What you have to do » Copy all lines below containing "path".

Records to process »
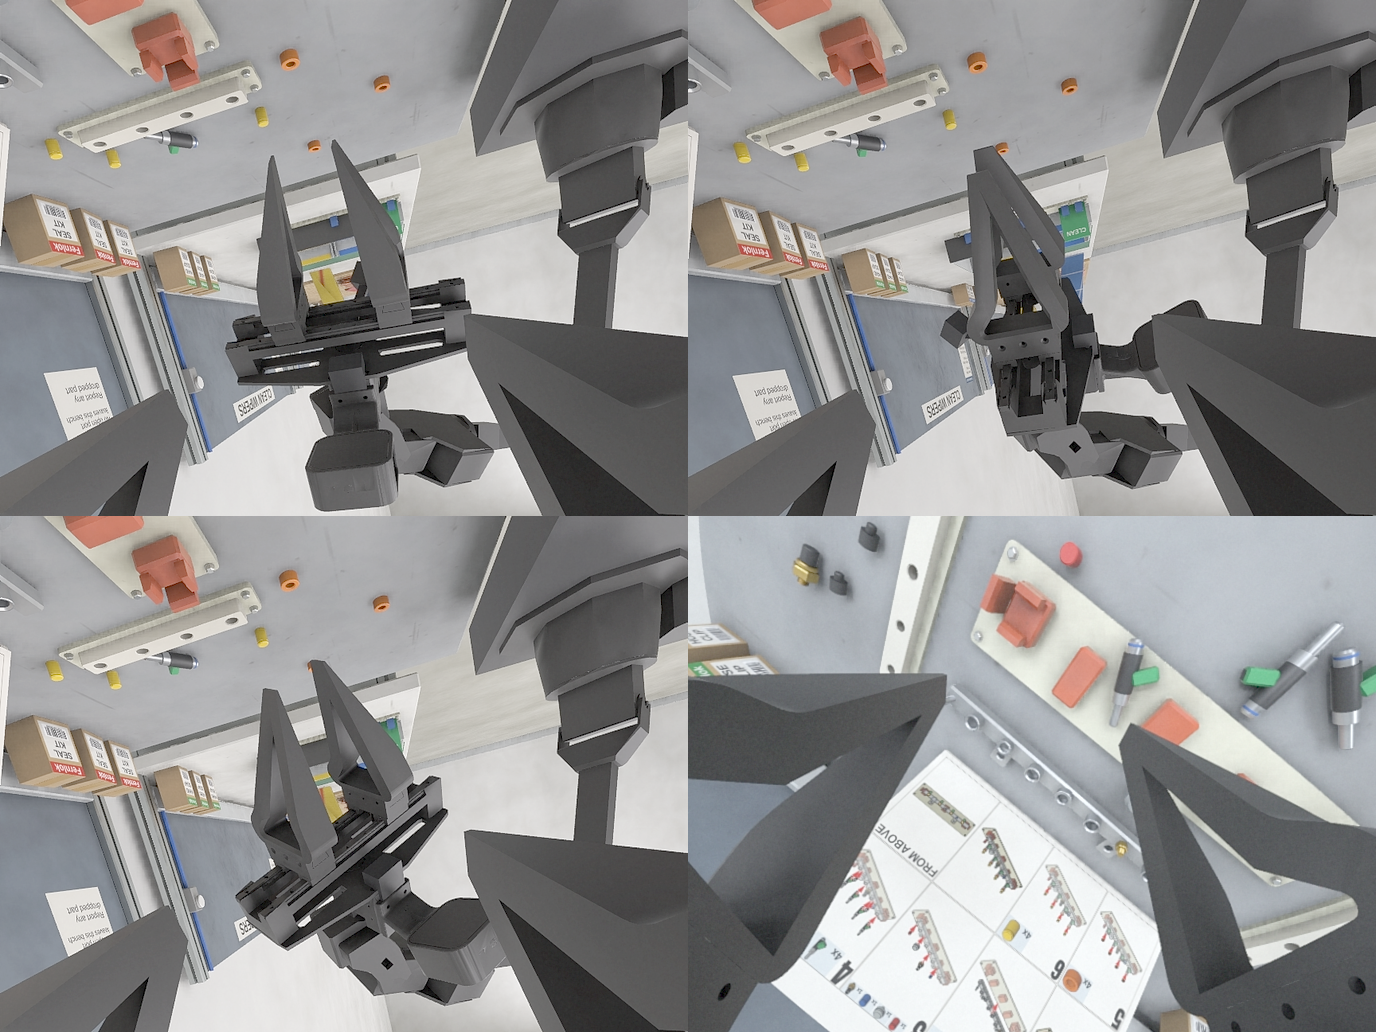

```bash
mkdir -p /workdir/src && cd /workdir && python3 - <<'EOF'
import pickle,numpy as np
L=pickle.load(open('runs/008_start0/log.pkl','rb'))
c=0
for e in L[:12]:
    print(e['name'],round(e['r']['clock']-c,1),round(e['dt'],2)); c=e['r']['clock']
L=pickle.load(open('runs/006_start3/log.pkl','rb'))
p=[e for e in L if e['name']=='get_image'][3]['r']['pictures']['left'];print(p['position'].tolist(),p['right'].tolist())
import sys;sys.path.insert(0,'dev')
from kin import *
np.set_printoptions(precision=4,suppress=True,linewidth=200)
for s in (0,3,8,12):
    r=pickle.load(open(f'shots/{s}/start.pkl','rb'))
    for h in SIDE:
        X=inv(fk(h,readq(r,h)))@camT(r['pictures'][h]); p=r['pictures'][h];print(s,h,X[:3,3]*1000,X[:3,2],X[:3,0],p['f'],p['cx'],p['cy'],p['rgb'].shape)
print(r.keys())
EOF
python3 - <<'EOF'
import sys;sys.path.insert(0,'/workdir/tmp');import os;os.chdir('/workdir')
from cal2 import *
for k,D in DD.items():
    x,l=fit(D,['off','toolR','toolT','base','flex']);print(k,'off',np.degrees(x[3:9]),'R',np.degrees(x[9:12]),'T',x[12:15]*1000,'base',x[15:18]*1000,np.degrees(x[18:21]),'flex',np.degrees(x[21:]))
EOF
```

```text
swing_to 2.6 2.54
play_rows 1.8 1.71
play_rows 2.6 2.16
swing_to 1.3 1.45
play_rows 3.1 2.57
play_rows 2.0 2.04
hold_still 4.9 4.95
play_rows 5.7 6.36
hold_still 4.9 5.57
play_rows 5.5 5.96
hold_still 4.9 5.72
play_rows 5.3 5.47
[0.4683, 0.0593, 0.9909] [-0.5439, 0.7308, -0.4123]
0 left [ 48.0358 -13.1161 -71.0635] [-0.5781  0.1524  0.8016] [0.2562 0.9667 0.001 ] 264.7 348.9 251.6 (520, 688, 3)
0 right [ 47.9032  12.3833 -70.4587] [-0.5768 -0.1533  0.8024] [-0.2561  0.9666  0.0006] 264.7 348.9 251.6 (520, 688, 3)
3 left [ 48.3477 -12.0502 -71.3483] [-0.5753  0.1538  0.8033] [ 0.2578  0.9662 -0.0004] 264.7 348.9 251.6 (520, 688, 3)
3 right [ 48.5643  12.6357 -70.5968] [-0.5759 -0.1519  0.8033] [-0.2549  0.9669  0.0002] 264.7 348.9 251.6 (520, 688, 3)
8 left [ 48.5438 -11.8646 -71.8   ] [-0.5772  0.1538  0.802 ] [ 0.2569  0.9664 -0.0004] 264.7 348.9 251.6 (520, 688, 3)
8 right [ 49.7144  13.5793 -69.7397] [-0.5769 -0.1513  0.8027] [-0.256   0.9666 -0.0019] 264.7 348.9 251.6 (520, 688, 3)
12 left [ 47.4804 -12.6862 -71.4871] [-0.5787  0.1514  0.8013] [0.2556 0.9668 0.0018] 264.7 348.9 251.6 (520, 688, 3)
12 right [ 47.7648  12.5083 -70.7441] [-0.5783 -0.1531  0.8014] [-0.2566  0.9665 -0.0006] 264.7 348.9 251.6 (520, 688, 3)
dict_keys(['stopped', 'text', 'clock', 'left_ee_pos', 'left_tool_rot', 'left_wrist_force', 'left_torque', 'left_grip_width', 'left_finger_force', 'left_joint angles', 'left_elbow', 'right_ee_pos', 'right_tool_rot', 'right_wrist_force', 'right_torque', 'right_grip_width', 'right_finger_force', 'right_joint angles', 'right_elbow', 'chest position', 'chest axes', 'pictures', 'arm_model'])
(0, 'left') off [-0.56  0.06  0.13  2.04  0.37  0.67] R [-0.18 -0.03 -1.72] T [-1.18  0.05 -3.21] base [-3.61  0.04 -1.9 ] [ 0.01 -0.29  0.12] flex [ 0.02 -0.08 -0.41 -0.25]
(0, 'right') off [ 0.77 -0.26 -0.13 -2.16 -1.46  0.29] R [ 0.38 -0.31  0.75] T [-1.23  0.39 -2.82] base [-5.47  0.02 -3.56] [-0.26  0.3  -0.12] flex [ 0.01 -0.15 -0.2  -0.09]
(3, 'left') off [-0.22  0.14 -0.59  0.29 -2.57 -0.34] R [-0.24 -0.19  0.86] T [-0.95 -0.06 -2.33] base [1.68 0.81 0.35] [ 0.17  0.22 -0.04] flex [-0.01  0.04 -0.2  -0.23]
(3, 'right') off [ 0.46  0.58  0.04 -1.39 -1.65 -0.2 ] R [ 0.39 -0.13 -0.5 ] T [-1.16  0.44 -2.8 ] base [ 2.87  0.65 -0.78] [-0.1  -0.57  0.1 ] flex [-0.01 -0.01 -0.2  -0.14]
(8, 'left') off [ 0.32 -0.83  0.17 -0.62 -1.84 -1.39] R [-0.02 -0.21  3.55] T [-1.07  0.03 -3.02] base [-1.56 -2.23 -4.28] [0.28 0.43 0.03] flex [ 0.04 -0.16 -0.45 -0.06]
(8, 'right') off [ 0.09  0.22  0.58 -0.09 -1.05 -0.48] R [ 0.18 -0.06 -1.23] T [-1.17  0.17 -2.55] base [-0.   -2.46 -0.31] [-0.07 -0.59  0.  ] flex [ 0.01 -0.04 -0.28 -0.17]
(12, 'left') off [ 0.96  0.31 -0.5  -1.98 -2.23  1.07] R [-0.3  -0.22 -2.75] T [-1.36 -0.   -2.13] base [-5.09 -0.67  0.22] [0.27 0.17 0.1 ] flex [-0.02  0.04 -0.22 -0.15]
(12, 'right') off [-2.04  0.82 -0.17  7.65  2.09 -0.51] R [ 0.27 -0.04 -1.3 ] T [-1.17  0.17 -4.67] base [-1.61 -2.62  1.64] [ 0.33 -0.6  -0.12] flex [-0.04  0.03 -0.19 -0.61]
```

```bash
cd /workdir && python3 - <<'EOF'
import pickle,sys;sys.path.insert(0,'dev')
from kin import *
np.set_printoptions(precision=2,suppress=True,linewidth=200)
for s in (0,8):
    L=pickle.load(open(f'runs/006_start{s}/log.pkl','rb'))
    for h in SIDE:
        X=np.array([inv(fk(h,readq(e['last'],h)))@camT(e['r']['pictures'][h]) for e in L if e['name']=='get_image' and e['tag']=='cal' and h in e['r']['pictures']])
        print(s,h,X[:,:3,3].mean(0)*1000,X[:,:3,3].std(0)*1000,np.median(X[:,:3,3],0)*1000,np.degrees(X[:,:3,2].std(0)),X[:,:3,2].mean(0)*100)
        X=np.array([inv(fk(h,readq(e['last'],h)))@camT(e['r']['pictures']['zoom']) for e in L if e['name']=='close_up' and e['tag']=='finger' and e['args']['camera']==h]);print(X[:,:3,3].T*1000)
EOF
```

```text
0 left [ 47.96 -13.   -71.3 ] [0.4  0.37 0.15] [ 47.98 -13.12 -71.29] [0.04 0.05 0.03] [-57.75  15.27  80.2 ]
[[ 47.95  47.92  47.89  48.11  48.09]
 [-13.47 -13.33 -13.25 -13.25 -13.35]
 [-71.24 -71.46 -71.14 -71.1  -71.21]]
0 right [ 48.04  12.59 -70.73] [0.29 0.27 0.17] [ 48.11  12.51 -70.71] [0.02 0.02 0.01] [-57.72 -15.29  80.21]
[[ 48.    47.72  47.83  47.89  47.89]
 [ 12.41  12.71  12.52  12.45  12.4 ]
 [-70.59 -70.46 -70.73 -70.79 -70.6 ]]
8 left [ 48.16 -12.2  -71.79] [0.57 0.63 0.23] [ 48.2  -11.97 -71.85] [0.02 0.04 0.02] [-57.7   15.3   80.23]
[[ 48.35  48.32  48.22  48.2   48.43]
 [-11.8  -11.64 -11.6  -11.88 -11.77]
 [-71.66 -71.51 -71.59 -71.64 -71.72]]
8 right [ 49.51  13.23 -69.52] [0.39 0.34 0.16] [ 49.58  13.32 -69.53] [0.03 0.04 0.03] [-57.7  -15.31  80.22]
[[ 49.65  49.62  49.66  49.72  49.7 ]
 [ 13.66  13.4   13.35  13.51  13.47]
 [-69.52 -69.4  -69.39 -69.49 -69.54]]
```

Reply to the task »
import sys;sys.path.insert(0,'dev')
import sys;sys.path.insert(0,'/workdir/tmp');import os;os.chdir('/workdir')
import pickle,sys;sys.path.insert(0,'dev')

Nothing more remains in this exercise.